I just had a thought: VP/WP is a very "ACTION!" sort of HP method ... if you're also using an Action Point system, maybe you could just combine them. The enemy has a poisoned dagger ... as long as he's doing VP damage, he's not going to poison you. But maybe the GM can spend an AP (from a heroic NPC or via GT's rules by giving the player one) to "strike true" and affect the PC with the poison.

That way it's sort of in the domain of the GM whether the poison is going to come into play: I.E. - Is this the scene in the movie where one of the main characters has a tense, close struggle with a guy with a poisoned dagger ... stopping it inches from his face, wriggling aside before getting knifed, knowing all the time that the merest scratch is DEATH. ... or is this the scene in the movie where one of the main characters gets slightly nicked by an assailant with a poisoned dagger and the rest of the character have to rush to get an antidote and save him.

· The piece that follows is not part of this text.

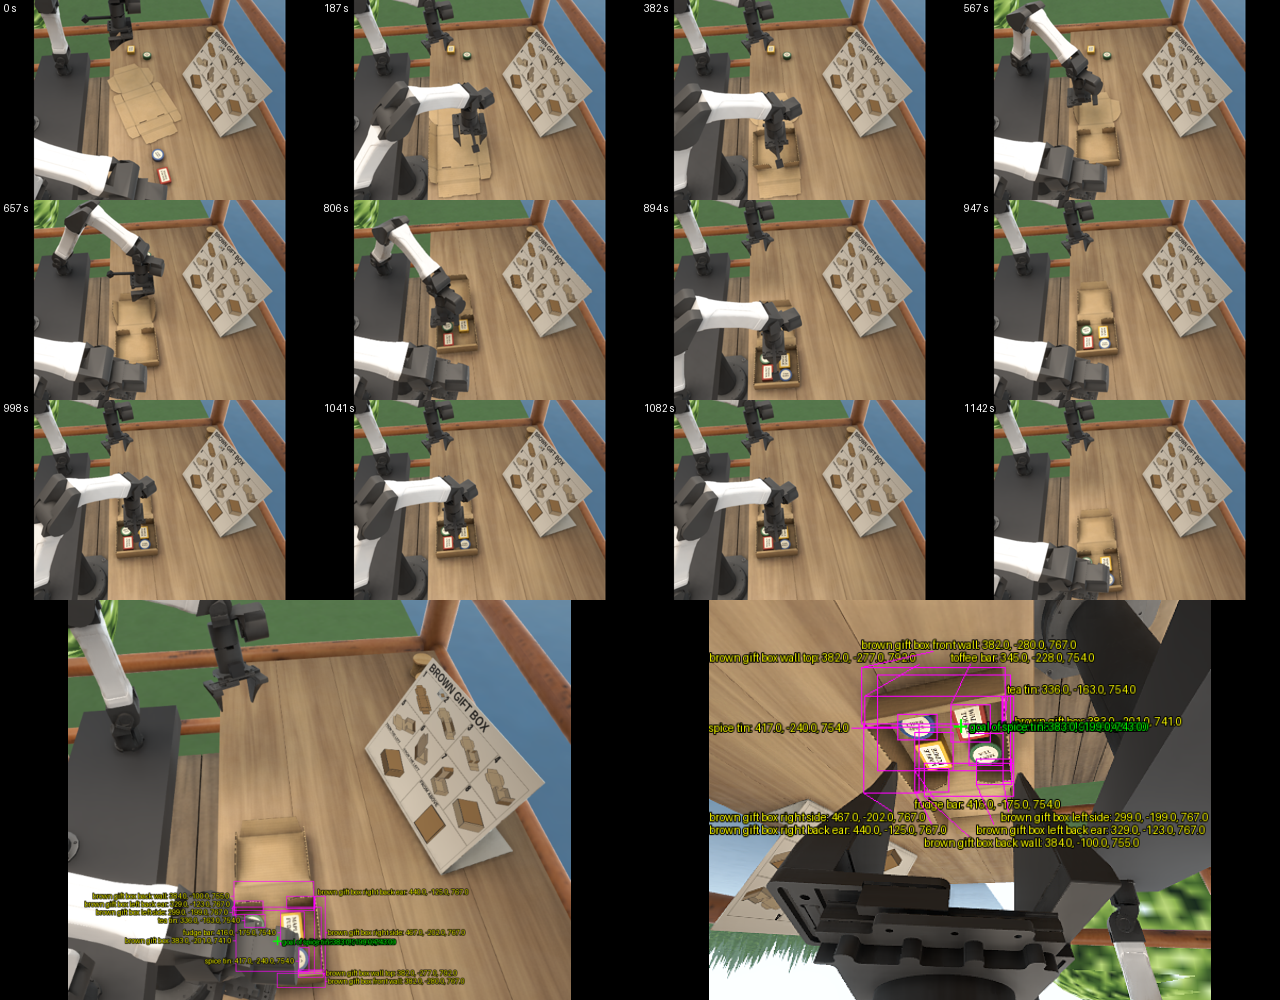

Honestly, I've never liked the rules for poison anyway. People don't get hit up with a deadly toxin and shrug and walk away OR topple over dead. But some things ahve to be abstracted.

--fje
 

genshou

First Post
HeapThaumaturgist said:
Yea. This whole thing is one reason I've never switched my own games from HP to VP/WP.

It might help to seriously raise the threat associated with poisons. But it just increases the obvious: Once you can get poisoned, it's end-game anyway. People seem to be much more seriously affected by actual poisons in the real-world than D&D-land, as it is.

I just had a thought: VP/WP is a very "ACTION!" sort of HP method ... if you're also using an Action Point system, maybe you could just combine them. The enemy has a poisoned dagger ... as long as he's doing VP damage, he's not going to poison you. But maybe the GM can spend an AP (from a heroic NPC or via GT's rules by giving the player one) to "strike true" and affect the PC with the poison.

That way it's sort of in the domain of the GM whether the poison is going to come into play: I.E. - Is this the scene in the movie where one of the main characters has a tense, close struggle with a guy with a poisoned dagger ... stopping it inches from his face, wriggling aside before getting knifed, knowing all the time that the merest scratch is DEATH. ... or is this the scene in the movie where one of the main characters gets slightly nicked by an assailant with a poisoned dagger and the rest of the character have to rush to get an antidote and save him.

Honestly, I've never liked the rules for poison anyway. People don't get hit up with a deadly toxin and shrug and walk away OR topple over dead. But some things ahve to be abstracted.

--fje
Wow, thanks for that! Your reply was full of all kinds of useful tidbits.

Mostly, I use this system in Modern games, so the action point idea is excellent. My D&D games, on the other hand, don't use action points, which is why I need another sort of solution.

As stated above by AmorphousBlob, you are normally only affected by poison if you take wound damage. That makes poison fairly useless, negating an important special attack of many D&D creatures. What has been said about armor blocking those "scrapes" is true also; perhaps with my originally suggested solution, each point of armor bonus would reduce the percent chance of a successful "non-hit hit?"

Keep the ideas flowing. This thread is starting to get good n' gritty.